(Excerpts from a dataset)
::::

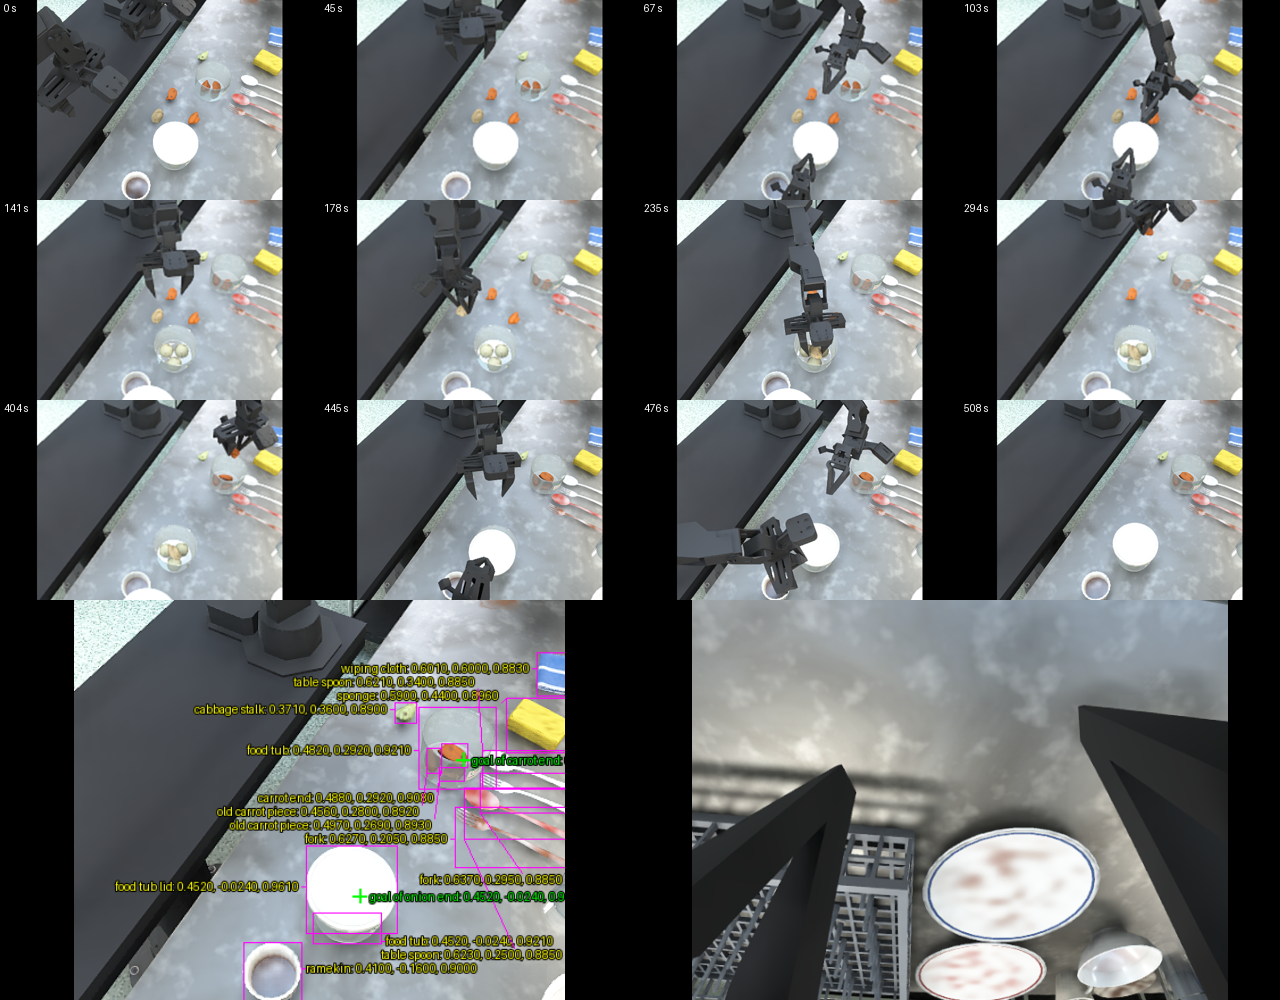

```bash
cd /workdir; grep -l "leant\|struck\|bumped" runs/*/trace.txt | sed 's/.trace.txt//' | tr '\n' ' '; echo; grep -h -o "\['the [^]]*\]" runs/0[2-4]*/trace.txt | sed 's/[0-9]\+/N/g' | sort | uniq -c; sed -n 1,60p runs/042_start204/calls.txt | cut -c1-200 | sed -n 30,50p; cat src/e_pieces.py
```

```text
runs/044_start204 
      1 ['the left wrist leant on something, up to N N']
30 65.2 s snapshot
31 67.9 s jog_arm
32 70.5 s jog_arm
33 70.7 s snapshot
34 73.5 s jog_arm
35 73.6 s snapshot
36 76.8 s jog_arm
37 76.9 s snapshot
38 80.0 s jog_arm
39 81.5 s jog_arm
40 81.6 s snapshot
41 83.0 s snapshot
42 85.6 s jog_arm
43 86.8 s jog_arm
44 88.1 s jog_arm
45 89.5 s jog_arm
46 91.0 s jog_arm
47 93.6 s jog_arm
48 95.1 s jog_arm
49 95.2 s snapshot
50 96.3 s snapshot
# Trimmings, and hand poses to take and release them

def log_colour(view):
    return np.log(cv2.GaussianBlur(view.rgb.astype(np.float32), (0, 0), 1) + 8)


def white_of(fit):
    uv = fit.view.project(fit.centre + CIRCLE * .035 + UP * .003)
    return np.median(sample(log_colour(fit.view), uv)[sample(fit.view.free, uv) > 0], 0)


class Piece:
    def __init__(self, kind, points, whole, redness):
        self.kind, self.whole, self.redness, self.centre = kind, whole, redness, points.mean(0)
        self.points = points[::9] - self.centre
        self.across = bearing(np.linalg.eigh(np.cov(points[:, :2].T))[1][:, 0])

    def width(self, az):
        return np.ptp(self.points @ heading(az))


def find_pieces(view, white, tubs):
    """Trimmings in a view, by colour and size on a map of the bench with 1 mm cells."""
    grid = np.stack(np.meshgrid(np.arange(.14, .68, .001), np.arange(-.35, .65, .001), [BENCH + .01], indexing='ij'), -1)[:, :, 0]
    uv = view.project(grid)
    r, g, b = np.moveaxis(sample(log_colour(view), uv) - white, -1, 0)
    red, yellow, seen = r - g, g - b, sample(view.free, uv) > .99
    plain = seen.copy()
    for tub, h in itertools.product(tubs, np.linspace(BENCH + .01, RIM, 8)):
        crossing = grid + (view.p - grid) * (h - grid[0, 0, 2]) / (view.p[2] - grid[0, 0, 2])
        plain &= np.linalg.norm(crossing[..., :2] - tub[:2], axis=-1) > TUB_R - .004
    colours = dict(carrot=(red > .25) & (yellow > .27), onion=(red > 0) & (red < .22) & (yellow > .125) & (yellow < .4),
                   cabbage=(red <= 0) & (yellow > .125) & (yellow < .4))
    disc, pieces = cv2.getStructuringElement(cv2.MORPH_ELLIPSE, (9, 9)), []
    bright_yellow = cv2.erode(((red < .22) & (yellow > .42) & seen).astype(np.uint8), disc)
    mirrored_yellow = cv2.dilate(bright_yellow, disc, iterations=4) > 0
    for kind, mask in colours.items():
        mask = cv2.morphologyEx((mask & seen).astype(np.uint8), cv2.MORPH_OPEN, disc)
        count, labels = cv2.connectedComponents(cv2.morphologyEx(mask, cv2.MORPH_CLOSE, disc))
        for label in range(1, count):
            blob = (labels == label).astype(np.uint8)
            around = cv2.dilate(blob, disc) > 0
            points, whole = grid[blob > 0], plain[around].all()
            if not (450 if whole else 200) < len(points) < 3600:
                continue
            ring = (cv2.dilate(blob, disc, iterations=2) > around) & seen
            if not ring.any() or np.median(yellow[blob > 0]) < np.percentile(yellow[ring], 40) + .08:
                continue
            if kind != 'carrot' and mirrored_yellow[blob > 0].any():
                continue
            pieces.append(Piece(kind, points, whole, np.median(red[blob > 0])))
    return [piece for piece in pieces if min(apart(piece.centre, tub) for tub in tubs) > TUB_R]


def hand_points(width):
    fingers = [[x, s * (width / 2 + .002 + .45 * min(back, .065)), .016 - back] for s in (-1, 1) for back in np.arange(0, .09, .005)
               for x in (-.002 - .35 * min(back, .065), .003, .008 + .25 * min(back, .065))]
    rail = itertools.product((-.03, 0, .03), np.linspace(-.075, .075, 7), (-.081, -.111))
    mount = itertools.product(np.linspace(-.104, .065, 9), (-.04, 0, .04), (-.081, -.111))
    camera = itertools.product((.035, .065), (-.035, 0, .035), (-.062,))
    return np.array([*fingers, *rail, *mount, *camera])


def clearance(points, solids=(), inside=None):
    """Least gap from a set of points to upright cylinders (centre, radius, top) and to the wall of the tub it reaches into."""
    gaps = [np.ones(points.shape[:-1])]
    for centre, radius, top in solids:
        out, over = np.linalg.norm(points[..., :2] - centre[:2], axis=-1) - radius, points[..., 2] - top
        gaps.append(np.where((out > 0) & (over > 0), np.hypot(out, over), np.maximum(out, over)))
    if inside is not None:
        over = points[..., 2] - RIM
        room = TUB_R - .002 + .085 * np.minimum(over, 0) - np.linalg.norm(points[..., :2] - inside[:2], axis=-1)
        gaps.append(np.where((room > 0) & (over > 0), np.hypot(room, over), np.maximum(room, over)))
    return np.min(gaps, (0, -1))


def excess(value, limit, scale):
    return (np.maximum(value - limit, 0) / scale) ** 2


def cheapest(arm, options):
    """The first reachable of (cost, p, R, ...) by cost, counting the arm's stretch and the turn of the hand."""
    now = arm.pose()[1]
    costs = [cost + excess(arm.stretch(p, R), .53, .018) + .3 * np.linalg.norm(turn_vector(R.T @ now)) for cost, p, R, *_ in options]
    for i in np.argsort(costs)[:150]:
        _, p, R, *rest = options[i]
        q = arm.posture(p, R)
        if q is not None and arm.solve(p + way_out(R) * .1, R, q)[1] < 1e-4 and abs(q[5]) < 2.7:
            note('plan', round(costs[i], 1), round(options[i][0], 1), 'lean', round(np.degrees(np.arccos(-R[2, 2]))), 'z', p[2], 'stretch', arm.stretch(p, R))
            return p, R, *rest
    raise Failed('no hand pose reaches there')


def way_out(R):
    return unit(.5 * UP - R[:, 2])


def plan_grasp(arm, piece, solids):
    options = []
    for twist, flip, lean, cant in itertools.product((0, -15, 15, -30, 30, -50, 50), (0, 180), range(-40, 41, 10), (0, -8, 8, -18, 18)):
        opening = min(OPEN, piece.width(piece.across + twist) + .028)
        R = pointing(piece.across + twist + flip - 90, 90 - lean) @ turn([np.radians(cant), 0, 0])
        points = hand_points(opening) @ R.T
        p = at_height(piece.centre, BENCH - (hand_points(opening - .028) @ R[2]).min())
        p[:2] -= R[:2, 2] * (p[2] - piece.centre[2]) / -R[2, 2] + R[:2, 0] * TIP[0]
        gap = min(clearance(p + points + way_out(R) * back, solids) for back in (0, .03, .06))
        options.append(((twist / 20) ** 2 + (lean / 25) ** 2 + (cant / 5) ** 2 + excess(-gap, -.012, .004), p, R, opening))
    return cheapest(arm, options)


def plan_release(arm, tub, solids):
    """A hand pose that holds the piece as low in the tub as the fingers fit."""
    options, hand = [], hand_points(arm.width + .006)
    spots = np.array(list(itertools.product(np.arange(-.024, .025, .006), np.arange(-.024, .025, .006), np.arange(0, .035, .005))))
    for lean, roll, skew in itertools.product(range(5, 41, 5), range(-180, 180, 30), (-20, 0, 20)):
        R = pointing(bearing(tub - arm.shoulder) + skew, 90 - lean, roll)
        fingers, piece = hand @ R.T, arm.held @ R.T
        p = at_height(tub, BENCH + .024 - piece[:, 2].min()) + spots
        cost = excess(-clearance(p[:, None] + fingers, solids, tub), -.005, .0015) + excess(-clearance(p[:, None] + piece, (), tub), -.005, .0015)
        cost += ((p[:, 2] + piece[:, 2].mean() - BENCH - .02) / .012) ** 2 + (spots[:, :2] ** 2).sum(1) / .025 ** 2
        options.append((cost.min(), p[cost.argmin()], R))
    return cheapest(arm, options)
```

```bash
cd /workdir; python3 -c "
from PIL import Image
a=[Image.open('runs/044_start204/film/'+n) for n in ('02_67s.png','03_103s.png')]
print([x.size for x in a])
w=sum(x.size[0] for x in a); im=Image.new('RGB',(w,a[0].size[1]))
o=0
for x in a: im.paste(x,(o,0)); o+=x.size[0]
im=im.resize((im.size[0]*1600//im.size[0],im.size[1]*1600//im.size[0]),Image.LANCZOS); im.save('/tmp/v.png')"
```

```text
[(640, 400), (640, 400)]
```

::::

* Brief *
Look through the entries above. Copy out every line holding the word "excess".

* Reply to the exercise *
def excess(value, limit, scale):
    costs = [cost + excess(arm.stretch(p, R), .53, .018) + .3 * np.linalg.norm(turn_vector(R.T @ now)) for cost, p, R, *_ in options]
        options.append(((twist / 20) ** 2 + (lean / 25) ** 2 + (cant / 5) ** 2 + excess(-gap, -.012, .004), p, R, opening))
        cost = excess(-clearance(p[:, None] + fingers, solids, tub), -.005, .0015) + excess(-clearance(p[:, None] + piece, (), tub), -.005, .0015)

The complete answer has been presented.